Oil the dough: Brush each sheet of phyllo liberally with oil or melted butter before filling. See recipe for more details.

Fill the dough: After oiling/buttering each sheet, scoop 3-4 heaping spoonfuls of filling into 1 sheet of homemade dough or 3-4 sheets of store bought dough. Gather into a parcel or roll into a carpet and place into baking tray.

Bake: 160 C  for 35-40 minutes or until golden and crispy.

Optional topping: Whisk the egg and yogurt mixture together and pour it over the pie after it’s started browning (at about the 30 minute mark) then bake another 10 minutes or until set.


The dough: If making homemade prepare the dough and allow it to rest while you make the filling. If using store bought don’t open the package until ready to fill or it can dry out.

Salt: The filling doesn’t contain any salt because feta is salty enough on its own. If you use an unsalted variety of feta you can add extra salt but I’ve personally never added salt to a feta pie and it’s always been salty enough.

Extra filling or dough: When I made this I only ended up with a little bit of extra dough which I put aside to use for another pastry another day. If you end up with extra dough you can do the same (make a mini pie and fill it with anything in your fridge: meat, kimchi, cheese, fruit, nutella – go wild.) If you end up with extra filling you can add it to an omelet or hollow out a tomato, fill it with the filling and bake for 20 minutes at 200 C / 400 F.

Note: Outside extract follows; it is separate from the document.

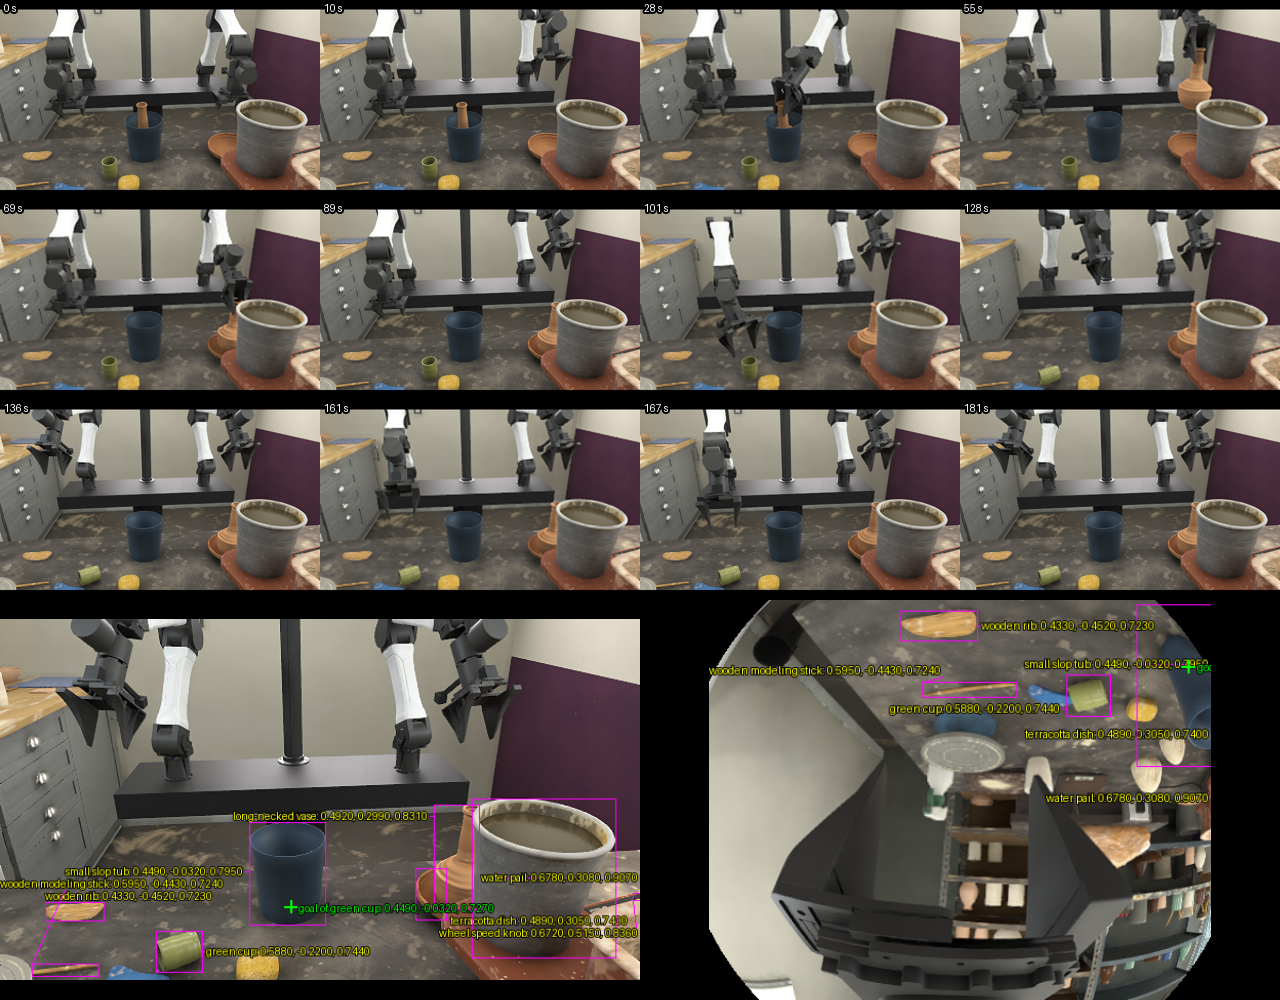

Keywords: feta, dill, pastry, phyllo, pie, savoury, savory


  1. Super tasty!! Such a tasty pie for summer and easy to make – I actually made it during lunch at home, the benefits of working from home! My boyfriend loved it a lot too so I won some brownie points 🙂
    I used frozen phyllo and two kinds of feta cheese as that’s what I had in the fridge – I added about 100 grams of goat feta and it added some kick. Will definitely make it again!
    Next up is the meat pie!

  2. magda chiriac

    yum just like bunica used to make!